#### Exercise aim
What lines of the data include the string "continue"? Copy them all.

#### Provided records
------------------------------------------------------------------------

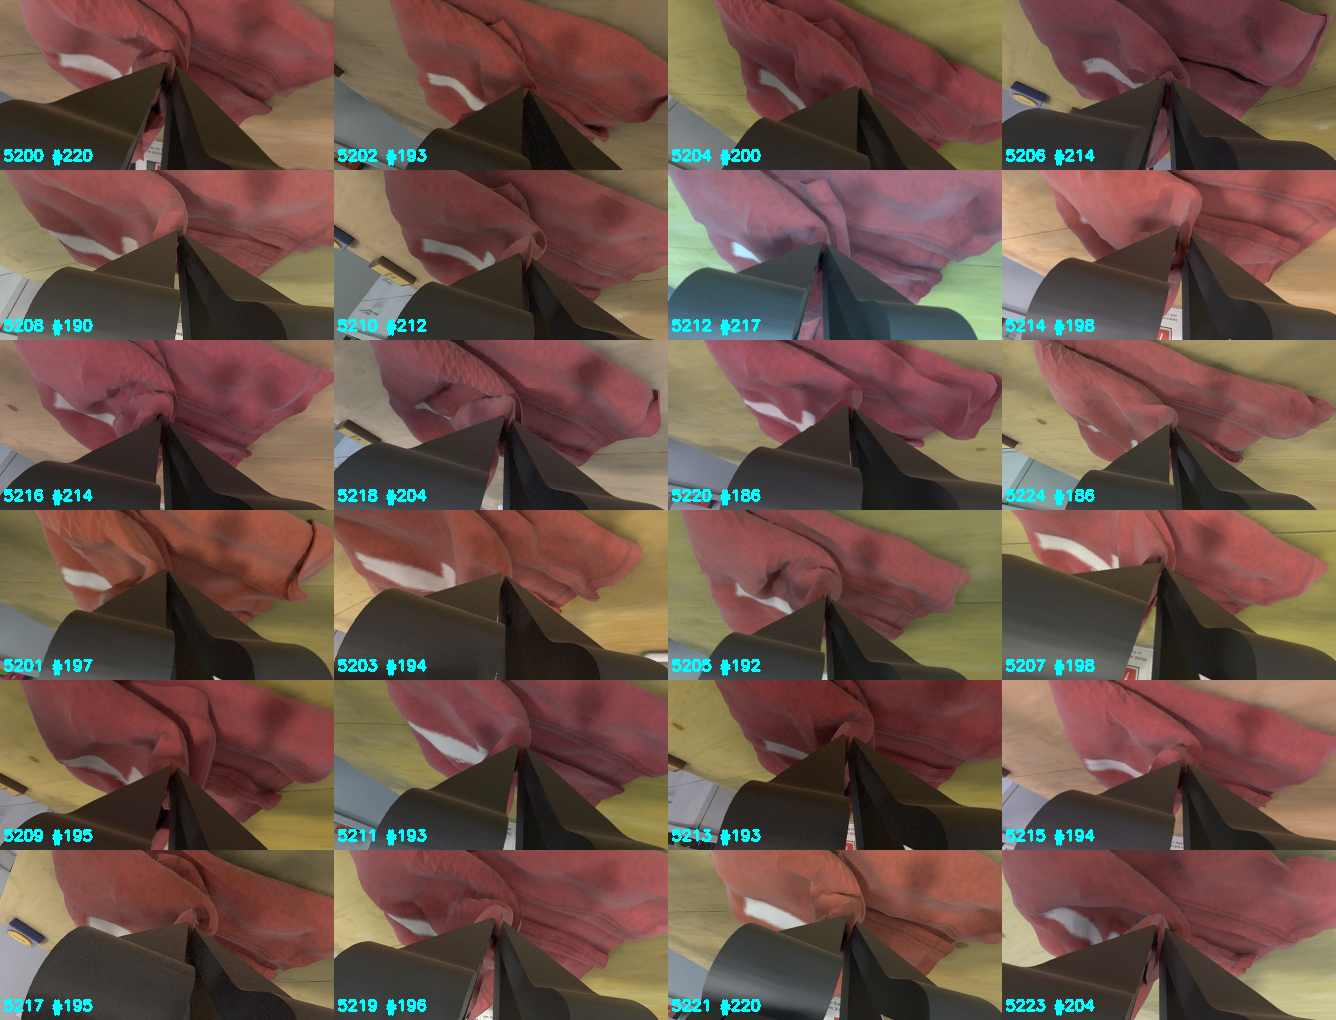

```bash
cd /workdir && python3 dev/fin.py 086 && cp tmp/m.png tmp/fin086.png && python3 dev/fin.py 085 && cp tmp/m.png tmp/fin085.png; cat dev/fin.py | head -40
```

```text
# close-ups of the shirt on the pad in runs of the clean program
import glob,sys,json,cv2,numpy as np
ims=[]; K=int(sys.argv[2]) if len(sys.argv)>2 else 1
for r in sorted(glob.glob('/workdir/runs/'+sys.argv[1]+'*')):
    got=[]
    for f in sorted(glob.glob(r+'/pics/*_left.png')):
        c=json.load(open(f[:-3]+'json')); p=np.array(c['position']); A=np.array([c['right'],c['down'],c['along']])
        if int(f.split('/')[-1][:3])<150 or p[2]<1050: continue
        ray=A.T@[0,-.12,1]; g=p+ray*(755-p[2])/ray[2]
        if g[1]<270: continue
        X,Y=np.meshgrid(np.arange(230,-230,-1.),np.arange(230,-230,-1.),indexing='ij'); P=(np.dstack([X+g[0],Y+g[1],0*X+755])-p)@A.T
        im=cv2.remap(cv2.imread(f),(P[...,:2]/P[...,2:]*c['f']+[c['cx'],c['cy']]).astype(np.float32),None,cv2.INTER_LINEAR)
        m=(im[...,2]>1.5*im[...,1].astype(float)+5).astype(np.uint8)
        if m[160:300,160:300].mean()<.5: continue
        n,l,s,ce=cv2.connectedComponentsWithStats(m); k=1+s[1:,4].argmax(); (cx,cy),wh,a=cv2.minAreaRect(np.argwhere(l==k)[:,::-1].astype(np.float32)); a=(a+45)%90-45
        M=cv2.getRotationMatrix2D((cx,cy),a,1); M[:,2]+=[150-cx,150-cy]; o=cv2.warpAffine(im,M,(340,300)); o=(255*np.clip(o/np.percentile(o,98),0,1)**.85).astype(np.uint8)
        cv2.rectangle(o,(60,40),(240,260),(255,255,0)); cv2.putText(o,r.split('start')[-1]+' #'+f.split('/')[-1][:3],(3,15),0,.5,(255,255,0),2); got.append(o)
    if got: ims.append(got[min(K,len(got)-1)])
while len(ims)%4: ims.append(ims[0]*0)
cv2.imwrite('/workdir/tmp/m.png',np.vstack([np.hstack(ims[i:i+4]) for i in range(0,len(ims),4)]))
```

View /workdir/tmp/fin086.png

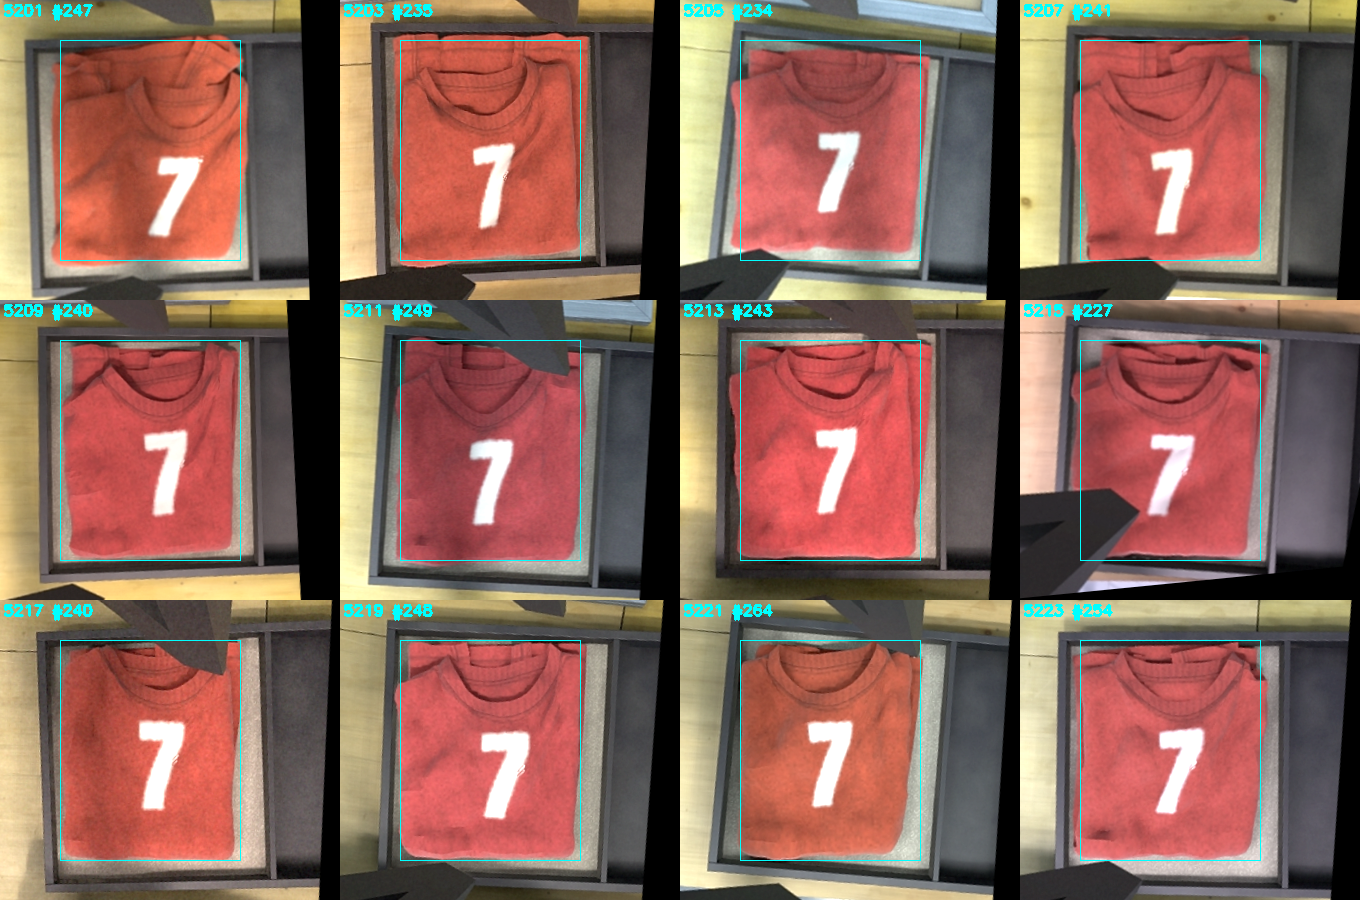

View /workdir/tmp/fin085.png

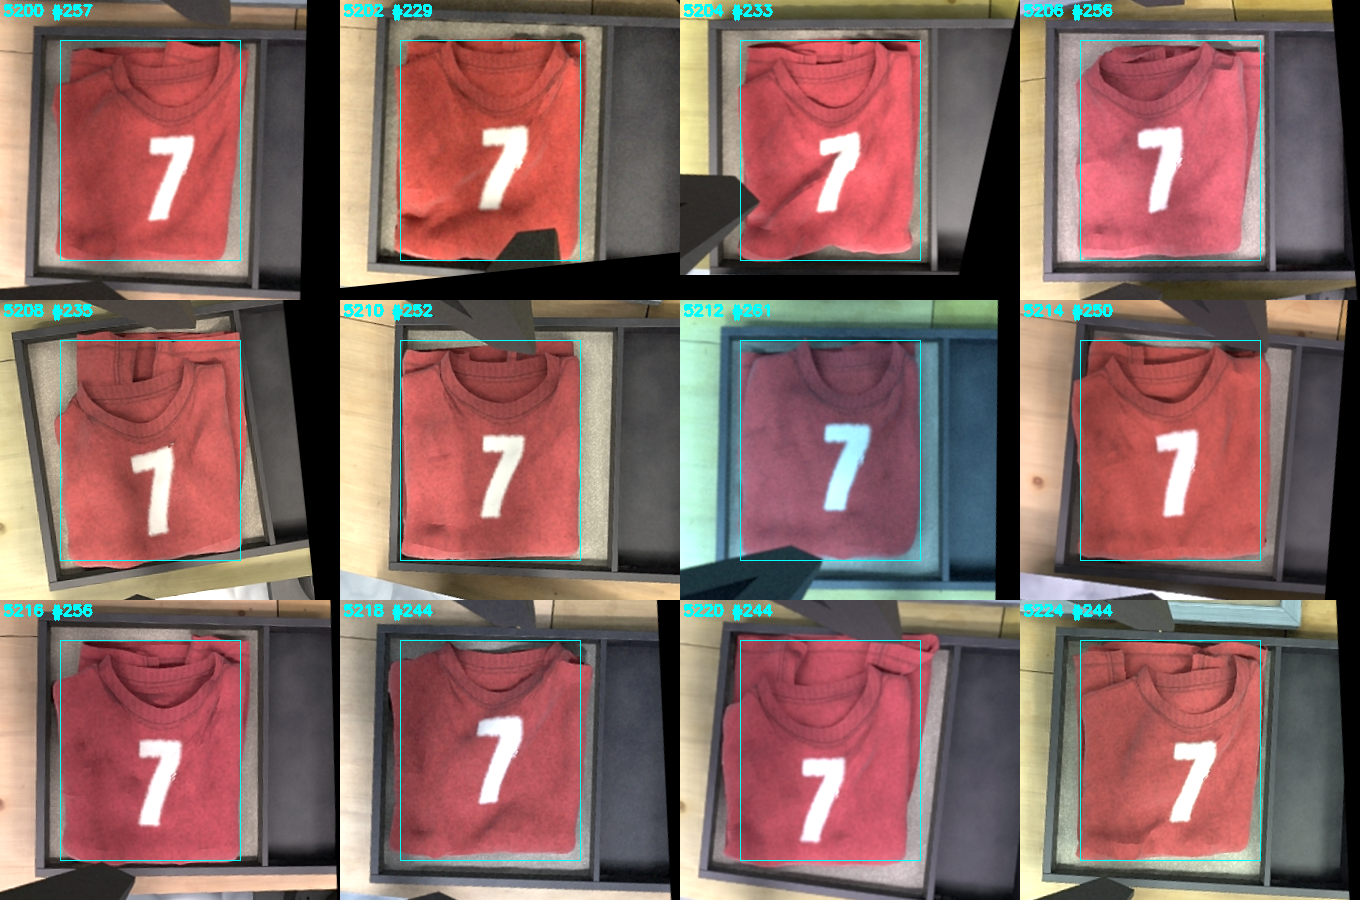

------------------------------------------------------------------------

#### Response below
        if int(f.split('/')[-1][:3])<150 or p[2]<1050: continue
        if g[1]<270: continue
        if m[160:300,160:300].mean()<.5: continue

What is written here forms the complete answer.